Now for the bad news: Wilhelm said Illinois is a long way from economic health compared to other states. And he gave a cloudy forecast for the state’s economic future, saying Illinois ranks among the bottom 10 states in basic educational skills, creation of new companies, employment growth, loans to small businesses and capacity of digital infrastructure.
“Our vision must not be limited to existing businesses alone,” he said. “We need to think a generation ahead, 50 years ahead, a century ahead, and it is when one looks to the future, the economy of 2050, that concerns start to mount about Illinois’ ability to compete.
“At present, in my view, Illinois simply does not have the building blocks in place to prosper in the economy of the future, and so our economic engine needs a tuneup, maybe an overhaul of sorts. It needs some new components,” he said.
“We cannot put an engine designed for a 1972 Camaro in a 2003 Cadillac CTS. And we sure as heck can’t put a 1972 Camaro engine in a Cadillac in the year 2020.”
And that brings us to the economic development effort in southern Illinois. That region lost a major economic engine, the coal industry, after Congress tightened clean air requirements in the early 1980s. Only a dozen mines remain; thousands of jobs were lost. But there is evidence that area of the state is regaining economic momentum.
The region has been successful, for instance, in attracting tourists who want to hunt or fish or simply visit such destinations as the Shawnee National Forest and Rend Lake Resort in Wayne Fitzgerrel State Recreation Area.
Coal also could make a comeback. Developers are eyeing up to three new mines in the region, according to Mike Murphy, former coal development chief at the state Department of Commerce and Community Affairs.
And, in a sign that southern Illinois is growing technologically, four years ago three hospitals were authorized to perform open-heart surgery — a first for that region.

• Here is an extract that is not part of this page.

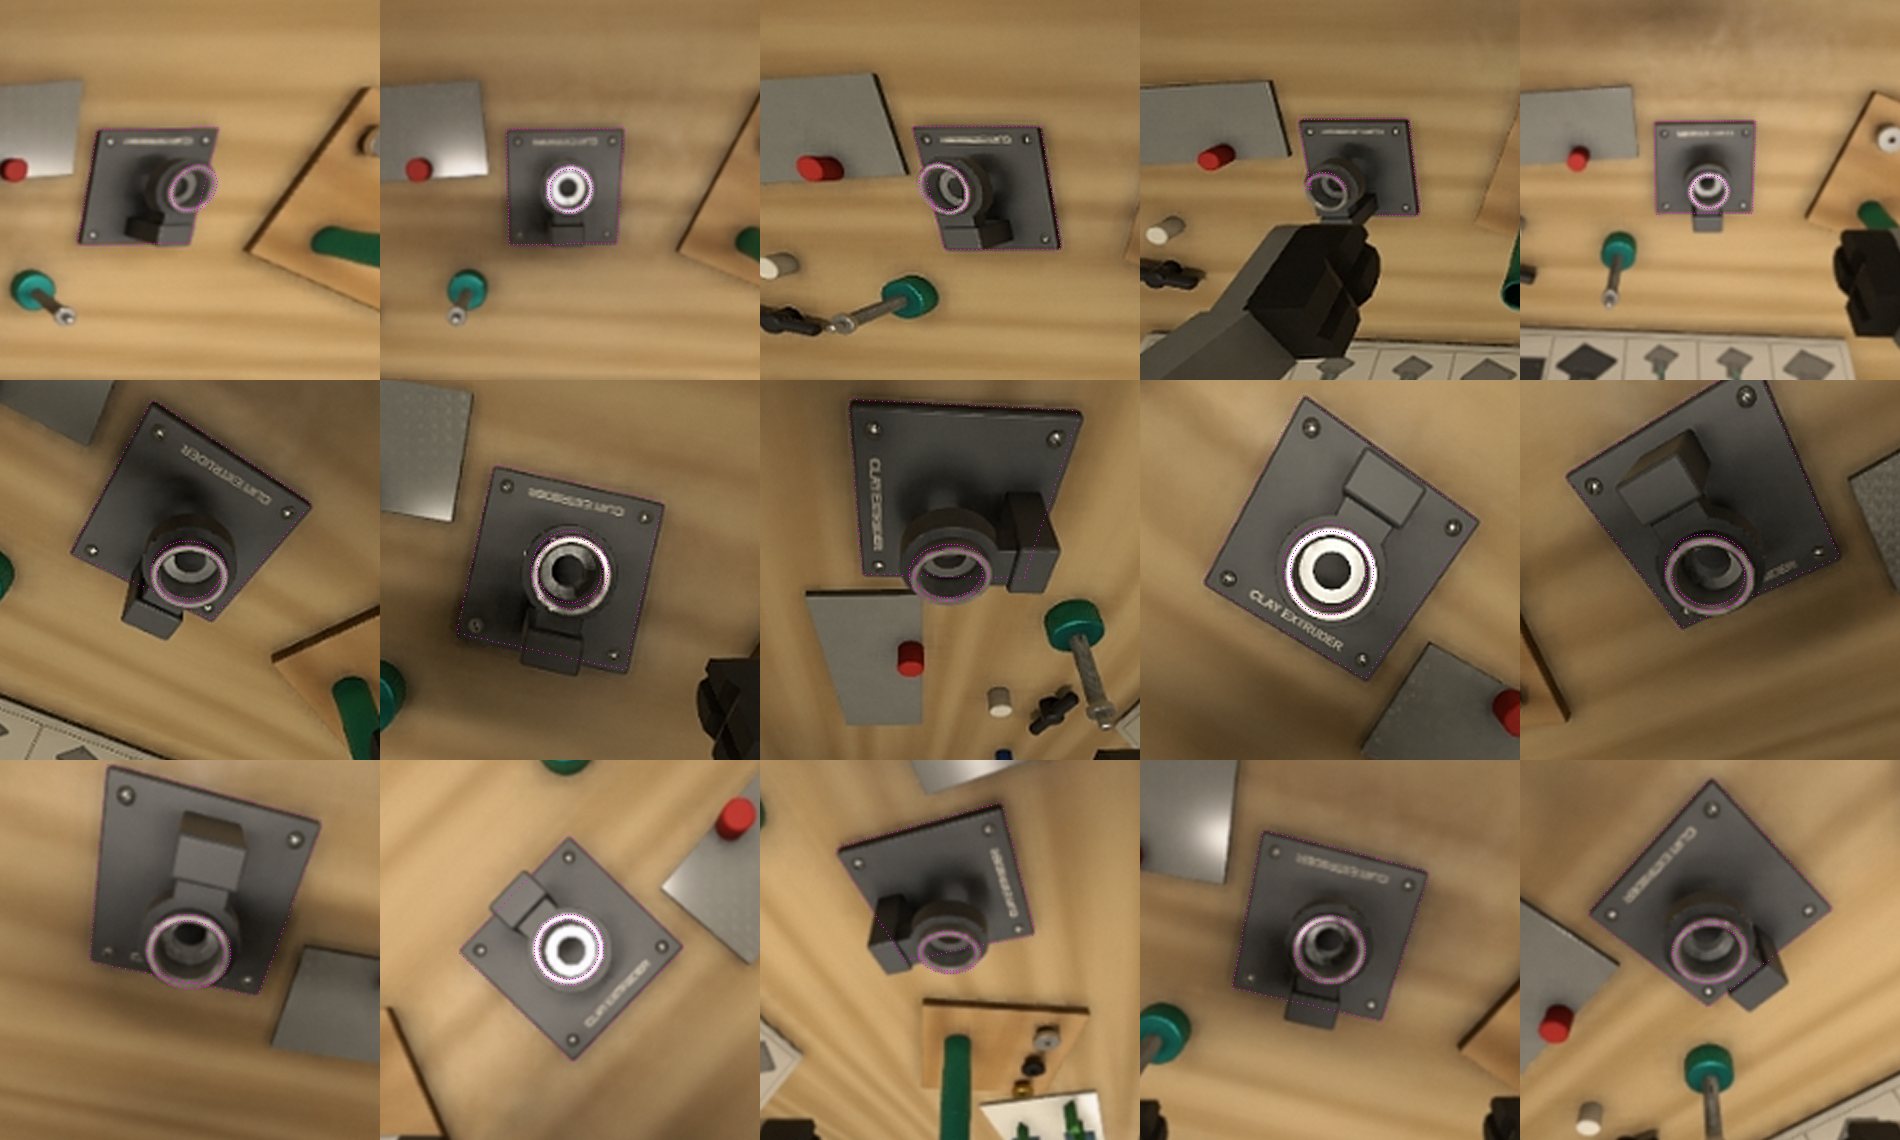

“This certainly puts them on the technological front to provide these kinds of services without its residents having to travel long distances, and obviously these types of services make it more desirable for companies looking to relocate or expand in the area,” says Clark Gyure, a lobbyist for Southern Illinois Health Care, which owns one of the three hospitals. “The key here is that we are promoting the quality of life in this region and telling people that may relocate here to do so because of quality of life.”
Over the past decade, cluster development has become a popular model for analyzing regional economies and organizing forward-thinking strategies to promote regional development. Clusters developed naturally in high-technology hotbeds such as the Silicon Valley in California. The concept has been transplanted into other areas. And though the cluster strategy has traditionally been used in urban planning, economic developers have successfully employed it in rural areas as well.
Researchers in Minnesota, for instance, have identified clusters in several rural regions with industries as diverse as high technology and food processing. Lee Munnich Jr., Greg Schrock and Karen Cook of the Hubert H. Humphrey Institute of Public Affairs at the University of Minnesota in West Bank, studied what they called rural knowledge clusters in a report published last August. Such clusters rely heavily on a base of localized knowledge about the processes, markets or technologies relating to the products they make.
“Changes in the global economy have forced both urban and rural places to focus increasingly on innovation and competitiveness, and to look for creative niches and specializations,” they concluded.
“This development has posed a dilemma for rural development practitioners and policy-makers looking to update their economic base to the changing contours of a knowledge-based economy. What role does a region’s historical knowledge base play in creating opportunities for the future? What conditions are necessary for this adaptation and evolution to take place? How do localized institutions catalyze this process?”